We ended the last lecture with a brief discussion of the connection between scattering experiments and measurements of the correlation function $S(\vec{q}, \omega)$. In this lecture we will discuss scattering in more depth in terms of two concrete examples (electron and neutron scattering). After that, we will look at some more general properties of response functions.
1.1 Scattering
The picture we have is of some blob of material, with a plane wave $\left|\vec{k}_{i}\right\rangle$ coming in, and a different plane wave $\left|\vec{k}_{f}\right\rangle$ coming out. We define the momentum and energy transfer to the sample
$$
\begin{aligned}
\vec{Q} &=\vec{k}_{i}-\vec{k}_{f} \\
\omega &=E_{\vec{k}_{i}}-E_{\vec{k}_{f}}
\end{aligned}
$$
Let $\vec{R}$ be the coordinate of the scattering particle. Recall from last time that application of Fermi’s Golden Rule and the $1^{\text {st }}$ order Born Approximation leads to the differential rate
$$
\begin{aligned}
W_{i \rightarrow[f]} d^{3} k_{f} &=2 \pi \sum_{n}\left|\sum_{\vec{q}} v_{\vec{q}}\left\langle n\left|\hat{\rho}_{\vec{q}}^{\dagger}\right| \phi_{0}\right\rangle \int d \vec{R} e^{i\left(\vec{k}_{f}-\vec{k}_{i}\right) \cdot \vec{R}} e^{-i \vec{q} \cdot \vec{R}}\right|^{2} \delta\left(\omega-\left(E_{n}-E_{0}\right)\right) d^{3} k_{f}(1.3) \\
&=\left|v_{\vec{Q}}\right|^{2} 2 \pi \sum_{n}\left|\left\langle n\left|\hat{\rho}_{\vec{Q}}^{\dagger}\right| \phi_{0}\right\rangle\right|^{2} \delta\left(E_{f}-E_{i}\right) d^{3} k_{f} \\
&=\left|v_{\vec{Q}}\right|^{2} S(\vec{Q}, \omega) d^{3} k_{f} \\
P(\vec{Q}, \omega) &=\left|v_{\vec{Q}}\right|^{2} S(\vec{Q}, \omega)
\end{aligned}
$$
for scattering into a final state with momentum somewhere in a volume element $d^{3} k_{f}$ of momentum space centered on $k_{f} .$ Here, $v_{\vec{Q}}$ is the Fourier Transform of the interaction potential.
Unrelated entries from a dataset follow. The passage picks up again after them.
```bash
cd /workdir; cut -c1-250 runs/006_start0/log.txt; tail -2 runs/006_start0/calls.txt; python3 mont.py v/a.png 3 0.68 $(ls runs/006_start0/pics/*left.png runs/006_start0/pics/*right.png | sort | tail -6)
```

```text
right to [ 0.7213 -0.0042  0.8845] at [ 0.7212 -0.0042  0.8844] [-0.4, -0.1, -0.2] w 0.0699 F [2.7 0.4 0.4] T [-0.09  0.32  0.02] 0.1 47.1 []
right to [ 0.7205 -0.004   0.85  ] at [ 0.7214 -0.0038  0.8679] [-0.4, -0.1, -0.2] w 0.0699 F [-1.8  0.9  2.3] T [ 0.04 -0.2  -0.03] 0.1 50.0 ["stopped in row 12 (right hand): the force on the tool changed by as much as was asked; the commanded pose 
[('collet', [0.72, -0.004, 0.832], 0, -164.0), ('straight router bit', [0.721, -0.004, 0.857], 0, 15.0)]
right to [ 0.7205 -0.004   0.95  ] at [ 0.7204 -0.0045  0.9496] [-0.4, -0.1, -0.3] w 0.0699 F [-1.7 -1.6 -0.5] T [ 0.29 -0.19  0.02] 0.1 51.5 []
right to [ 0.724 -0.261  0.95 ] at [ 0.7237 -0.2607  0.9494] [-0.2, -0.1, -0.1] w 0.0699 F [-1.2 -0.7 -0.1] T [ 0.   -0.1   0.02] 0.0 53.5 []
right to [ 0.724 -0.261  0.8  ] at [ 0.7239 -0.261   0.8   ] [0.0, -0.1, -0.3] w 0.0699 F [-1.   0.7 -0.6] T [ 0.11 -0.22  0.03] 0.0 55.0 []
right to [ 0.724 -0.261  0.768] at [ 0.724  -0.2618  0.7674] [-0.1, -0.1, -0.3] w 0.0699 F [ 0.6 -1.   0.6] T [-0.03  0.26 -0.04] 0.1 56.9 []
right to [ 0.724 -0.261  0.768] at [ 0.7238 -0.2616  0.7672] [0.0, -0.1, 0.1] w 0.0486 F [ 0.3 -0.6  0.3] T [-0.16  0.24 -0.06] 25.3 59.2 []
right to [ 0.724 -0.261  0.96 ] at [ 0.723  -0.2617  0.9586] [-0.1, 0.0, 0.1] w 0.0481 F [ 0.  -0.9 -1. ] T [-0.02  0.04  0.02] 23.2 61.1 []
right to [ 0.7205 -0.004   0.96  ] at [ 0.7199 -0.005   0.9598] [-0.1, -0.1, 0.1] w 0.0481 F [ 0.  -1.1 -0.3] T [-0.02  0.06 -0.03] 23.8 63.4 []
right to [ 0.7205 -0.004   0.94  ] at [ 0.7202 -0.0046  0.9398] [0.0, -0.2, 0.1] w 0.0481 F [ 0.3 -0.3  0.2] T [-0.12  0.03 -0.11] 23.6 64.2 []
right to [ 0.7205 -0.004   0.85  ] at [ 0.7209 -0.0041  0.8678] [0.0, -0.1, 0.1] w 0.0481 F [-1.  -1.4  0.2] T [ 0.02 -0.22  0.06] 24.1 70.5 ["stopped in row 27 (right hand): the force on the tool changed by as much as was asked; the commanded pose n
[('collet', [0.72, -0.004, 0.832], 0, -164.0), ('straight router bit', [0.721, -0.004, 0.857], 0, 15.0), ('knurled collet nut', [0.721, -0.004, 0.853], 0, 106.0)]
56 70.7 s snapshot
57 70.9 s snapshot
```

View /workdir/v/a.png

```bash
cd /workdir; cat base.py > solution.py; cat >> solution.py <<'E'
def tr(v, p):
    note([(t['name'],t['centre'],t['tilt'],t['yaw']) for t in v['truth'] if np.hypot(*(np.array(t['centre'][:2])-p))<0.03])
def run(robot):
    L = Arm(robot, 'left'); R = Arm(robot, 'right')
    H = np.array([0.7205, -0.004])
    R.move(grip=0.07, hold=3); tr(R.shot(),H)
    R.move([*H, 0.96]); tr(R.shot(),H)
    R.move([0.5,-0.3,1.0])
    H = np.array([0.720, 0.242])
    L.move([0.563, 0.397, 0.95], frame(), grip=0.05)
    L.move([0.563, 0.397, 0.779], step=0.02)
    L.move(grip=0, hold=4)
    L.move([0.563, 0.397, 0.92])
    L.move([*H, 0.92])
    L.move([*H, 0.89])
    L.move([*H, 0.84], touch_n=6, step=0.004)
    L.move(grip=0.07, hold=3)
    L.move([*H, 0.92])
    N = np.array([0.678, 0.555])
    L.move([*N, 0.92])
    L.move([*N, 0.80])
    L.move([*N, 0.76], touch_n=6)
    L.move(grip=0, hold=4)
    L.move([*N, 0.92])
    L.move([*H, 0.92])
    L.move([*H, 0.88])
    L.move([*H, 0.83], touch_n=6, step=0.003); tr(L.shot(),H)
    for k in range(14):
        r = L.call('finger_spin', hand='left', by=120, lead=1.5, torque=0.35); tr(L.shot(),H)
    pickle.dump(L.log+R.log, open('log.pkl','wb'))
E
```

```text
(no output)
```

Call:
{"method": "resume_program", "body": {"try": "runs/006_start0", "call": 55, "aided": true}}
The key result here is that the rate of scattering with momentum transfer $\vec{Q}$ and energy loss $\omega$ is directly proportional to the correlation function $S(\vec{Q}, \omega)$.

 

 

Application: Electron Energy Loss Spectroscopy (EELS)

The experiment we imagine here is that of shooting high energy electrons ( $100 \mathrm{keV})$ at a thin film of material, and collecting them as they emerge with an energy-resolved detector. For this case, the interaction potential is just the Coulomb interaction between the electron and the sample’s charge density, so
$$
\left|v_{\vec{q}}\right|=\frac{4 \pi e^{2}}{q^{2}}
$$
Recall the definition
$$
\begin{aligned}
\frac{1}{\epsilon(\vec{q}, \omega)} &=\frac{U_{T o t}}{U_{E x t}} \\
&=1+\frac{U_{s c r}}{U_{E x t}}
\end{aligned}
$$
Remembering that $U_{s c r}(\vec{q})=\frac{4 \pi e^{2}}{q^{2}} \delta n(\vec{q})$, where $n(\vec{q})$ are the Fourier components of the density fluctuations,
$$
\frac{1}{\epsilon(\vec{q}, \omega)}=1+\frac{4 \pi e^{2}}{q^{2}} \frac{\delta n(\vec{q}, \omega)}{U_{E x t}(\vec{q}, \omega)}
$$
As defined in the previous lecture, the (linear) density response function $\chi(\vec{q}, \omega)$ is defined by the ratio
$$
\chi(\vec{q}, \omega)=\frac{\delta n(\vec{q}, \omega)}{U_{E x t}(\vec{q}, \omega)}
$$
Substituting this into the relation for $\frac{1}{\epsilon(\vec{q}, \omega)}$, we get
$$
\frac{1}{\epsilon(\vec{q}, \omega)}=1+\frac{4 \pi e^{2}}{q^{2}} \chi(\vec{q}, \omega)
$$
With $\chi^{\prime \prime}(\vec{q}, \omega)$ defined as the imaginary part of $\chi$, the relation
$$
S(\vec{q}, \omega)=-2 \chi^{\prime \prime}(\vec{q}, \omega)
$$
combined with equation (1.7) for the scattering rate into momentum space volume $d^{3} k_{f}$ gives the following relation for the scattering rate in terms of the dielectric function:
$$
P(\vec{q}, \omega)=\frac{8 \pi e^{2}}{q^{2}}\left(-\operatorname{Im}\left[\frac{1}{\epsilon(\vec{q}, \omega)}\right]\right)
$$
What useful information can we get out of this? For one, we are able to investigate the dielectric constant at finite values of $\vec{q}\left(0\right.$ to $k_{F}$ ). In optical experiments, the vanishingly small photon momentum in comparison with typical electron/nucleus momenta means that we are only able to investigate the $\vec{q} \approx 0$ regime with photons.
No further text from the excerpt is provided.